Local traders fear they may miss the winter shopping season tooThe northern border has reopened, but only a small number of containers are being allowed to pass.
Local traders fear they may miss the winter shopping season too, like they lost the summer and festive shopping seasons due to delayed shipments, as their goods are again being held up at the northern border points.
The northern border with China reopened before the festive season in mid-October after being closed for several months, but only a small number of containers were allowed to pass. Hundreds of container trucks have been stranded on the other side of the border for a year.
“The goods ordered for the winter season are stuck at the transit point,” said Bachhu Poudel, president of the Nepal Trans Himalayan Border Commerce Association. “Not more than four-five containers are arriving daily from the bordering crossings at Kerung and Tatopani.”
According to him, only 10 percent of the shipments have been allowed through.
The two transit points with China had been shut since January 29 to prevent the spread of the coronavirus.
The Tatopani border, which had remained closed since the April 2015 earthquake, reopened on April 8 to allow medicines and health equipment from China to pass. Rasuwagadhi reopened only in the first week of July.
The two border points were opened to one-way traffic, and only four cargo trucks or 120 tonnes of goods were allowed to enter Nepal daily due to virus restrictions as per an agreement between Nepali and Chinese authorities.
Following a rising virus caseload in Nepal, Chinese truckers have been leaving containers at the Miteri Bridge on the border from where Nepali truckers take over.

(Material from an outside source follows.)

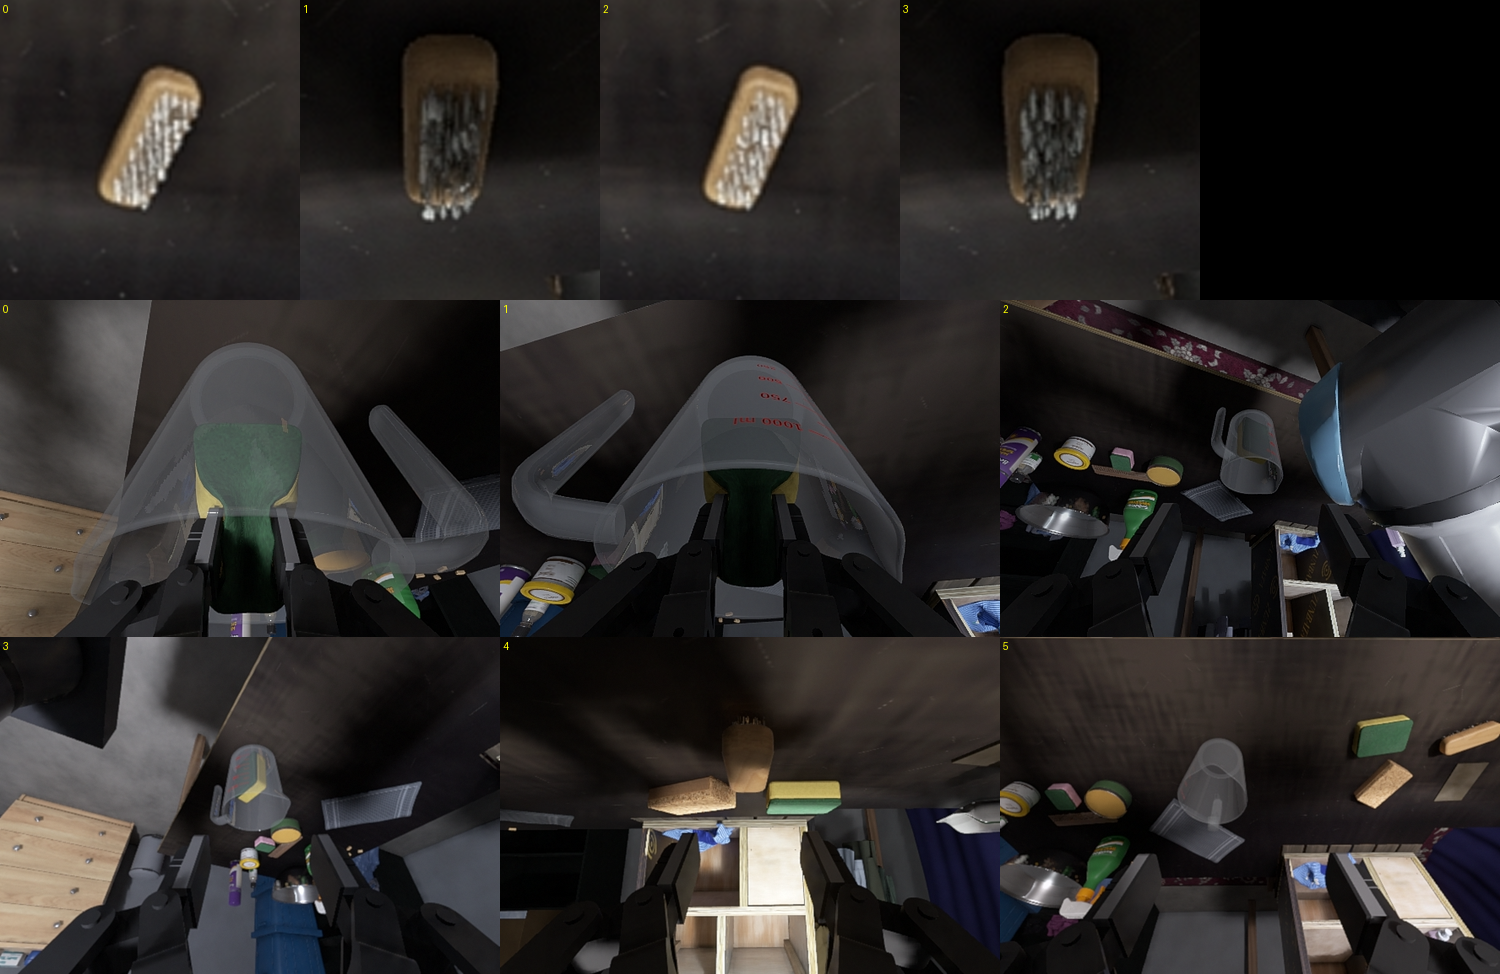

“Citing safety issues, Chinese authorities are not releasing more than five containers from the border points daily,” he said. “The delayed release of goods has added to the burden of traders due to higher shipping charges and accumulating bank interest.”
Poudel said, “Except for the prime minister, we have appealed to all concerned authorities, but the problem remains the same. We went to the Chinese Embassy to discuss the issue, but they asked us to come through the concerned government channel.”
The government, for its part, says that it has been discussing the trade issue with the related stakeholders, but the outcome has been zero, he said. “We don’t know whether they are making any effort or not,” he added.
Traders said that ordering goods by sea cargo was not viable for small traders as they do not deal in large quantities of merchandise.
According to Poudel, around 70 containers used to cross the border daily from the northern trade point during normal times.
A container takes up to two weeks to reach Kathmandu from the northern border point, and sea cargo takes more than a month, Poudel said. Due to the convenience, traders prefer to import goods by road rather than by ship, he added.
One can order small quantities if you are transporting goods by road, but you have to import in bulk if you want them to be dispatched by sea, he said.
Summer goods that were ordered before the lockdown began are only now starting to arrive in Kathmandu.
Nearly 1,100 cargo trucks were stranded at the northern transit points from January till early July as they were closed following heavy snowfall and subsequent border shutdown by the Nepal government in the wake of Covid-19.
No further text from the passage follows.